One Night with a Billionaire - Page 63/102

“You still hope for the best. I know.” She felt that way with her nana. Every time she saw her, she went in hoping that this would be the time Nana would smile when she saw Kylie. Would feel real love and affection for her. Would view her as a grandchild and someone to love and not just an unhappy burden that cost money and a reminder of everything she’d lost. She knew how devastating it was to get your hopes up, only to have them dashed over and over again. “You can’t be blamed for having hope, Cade.” Her fingers brushed through his soft, soft hair. “You can be sad you want more for her than she wants for herself, but you can’t get angry that you hope she’ll change. The day we stop hoping is the day we stop caring, I think.”

He lifted his head from her shoulder and gazed into her eyes. “You sound as if you’re speaking from experience.”

“Maybe I am.” She tried to give a halfhearted little shrug. He didn’t need to know about her personal sob story. Not tonight. So it was time for a distraction. “Does this mean I can have my panties back now?”

His eyes gleamed with that wicked edge she’d seen in the janitor’s closet earlier that night. “Not a damn chance.”

FOURTEEN

Kylie existed in a state of anticipation as the limo pulled up to the same hotel as the one she’d escaped from this morning. She’d left him hanging midsex over twelve hours ago . . . and she suspected it wasn’t going to happen again.

And honestly? She wasn’t sure she wanted it to happen again.

Their interlude in the janitor’s closet had pretty much proven to her that all Cade needed to do was snap his fingers and her panties would practically melt off of her, legs springing open in eagerness for him. She wanted him more than anyone she’d ever dated in her life. It wasn’t just because the sex was great—and it was fabulous. It was that Cade made her feel . . . well, beautiful. He never looked at her with that strangely questioning look that the limo driver had given her. He never made her feel like she was the ugly one in the relationship. He always made her feel desirable and perfect at his side.
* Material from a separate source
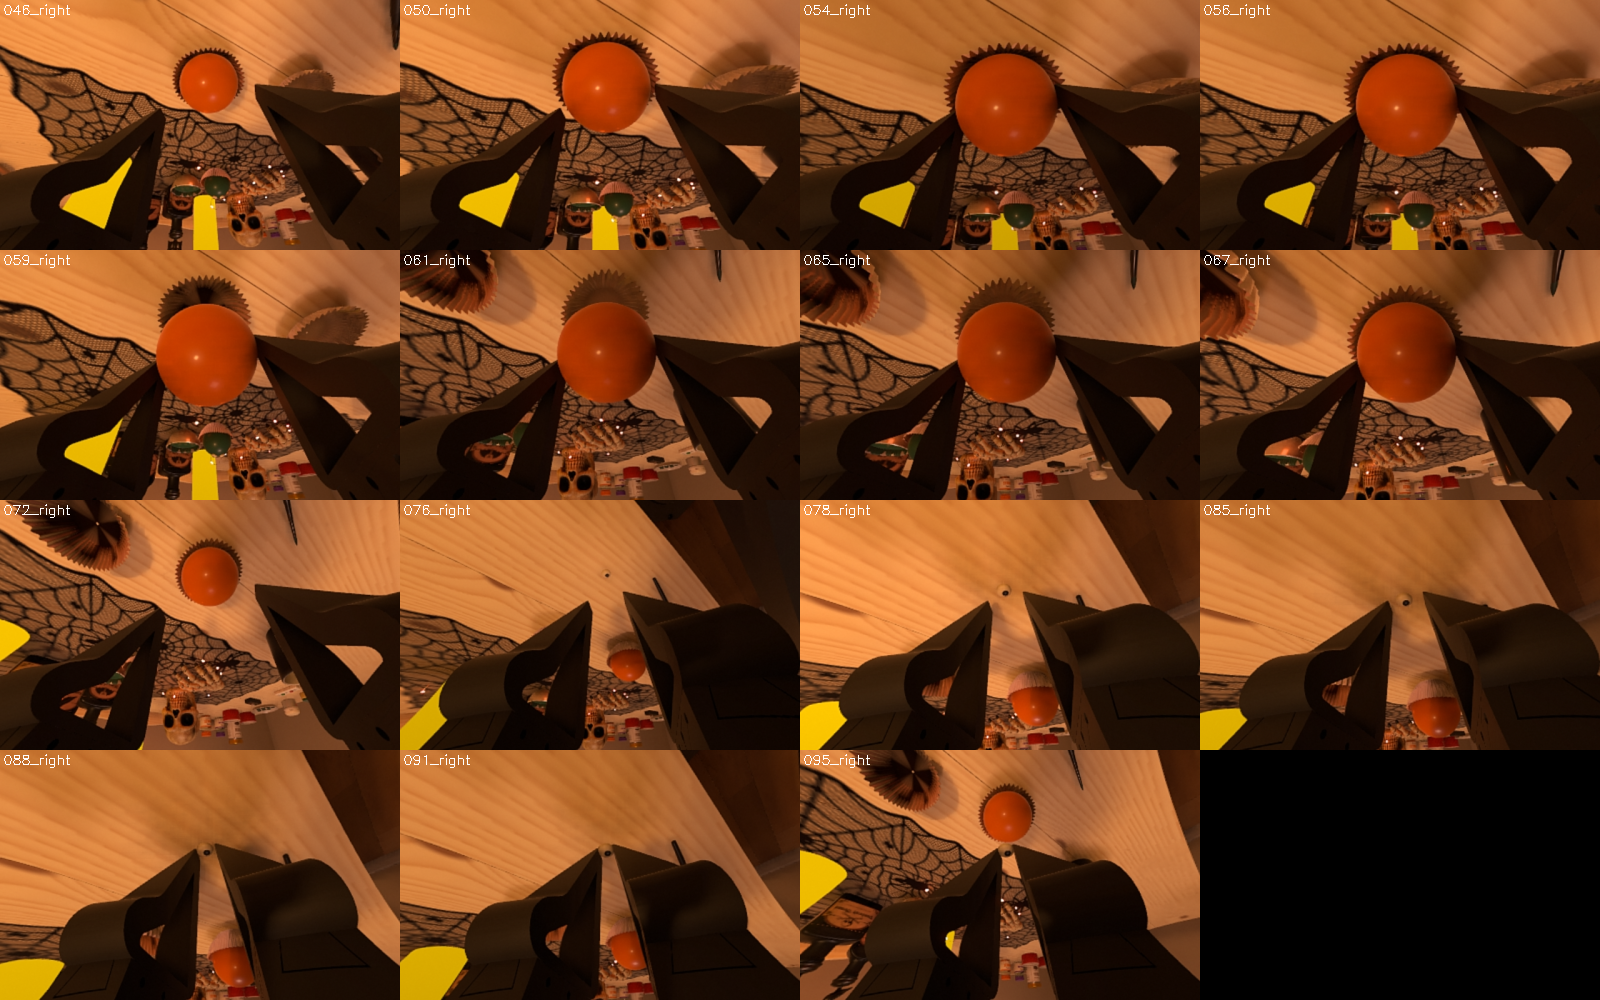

Of course, that was what made this off-and-on relationship with him difficult. Because the more she tried to push him away, the more she wanted. The more she craved.

His arms were still around her when the limo stopped, though they hadn’t spoken in several minutes. He was probably tired, she told herself. She knew she was. Her head hadn’t stopped throbbing all day, and she’d been drinking water by the gallon in an effort to wash away her hangover. The weight of her new wedding ring was still heavy on her finger, and she couldn’t resist twisting it occasionally, as if to remind herself that yes, it existed, and yes, she was married to Cade, however drunkenly spontaneous the ceremony had been.

She didn’t recall the wedding. Okay, there might have been flashes of memory that included flowers and a drive-through wedding chapel and Elvis, but that was about it. Overall, the canvas was a big blank. It probably was for him, too.

And she felt a twinge at realizing that he’d drunk-hooked-up with her twice now. It seemed like every hookup they had was buoyed by alcohol, except for the interlude in the closet from earlier. And that had been fueled by anger.

What did that mean for tonight?

Kylie kept the doubts in her head as the driver opened the limo door on her side. She got out and waited for Cade, her big purse clutched to her shoulder.

Cade got out a moment after her, and pressed a wad of cash into the driver’s hand. “Thank you, sir. We need you back here at . . .” He looked at Kylie. “What time does the tour bus pull out?”

“Ten.”

“All right. We need you back here at eight thirty,” he instructed the driver, then looked again at Kylie. “It’ll give you time to pack up your hotel room and still be on schedule to leave with the others.”

“Thank you,” she murmured, and was a little pleased when Cade’s arm went around her waist possessively. He began to steer her into the hotel.

They were silent as they went up to Cade’s suite, and she wondered which Cade he’d be in bed tonight—the ruthless man he was in the closet earlier? Or the laughing, smiling man he normally was?

But when the door shut behind them, he took Kylie’s purse from her arm and set it down on a nearby chair, then moved toward her and cupped her face.

And he began to kiss her. Softly. Sweetly. Tenderly.

It threw Kylie for a loop, and made her ache deep inside. Made her want things she couldn’t have.

“Please,” he murmured between kisses. “Let’s not argue over whether or not I get to hold you tonight. Let me just love you, Kylie. Let me touch you and lose myself in you. I need that tonight.”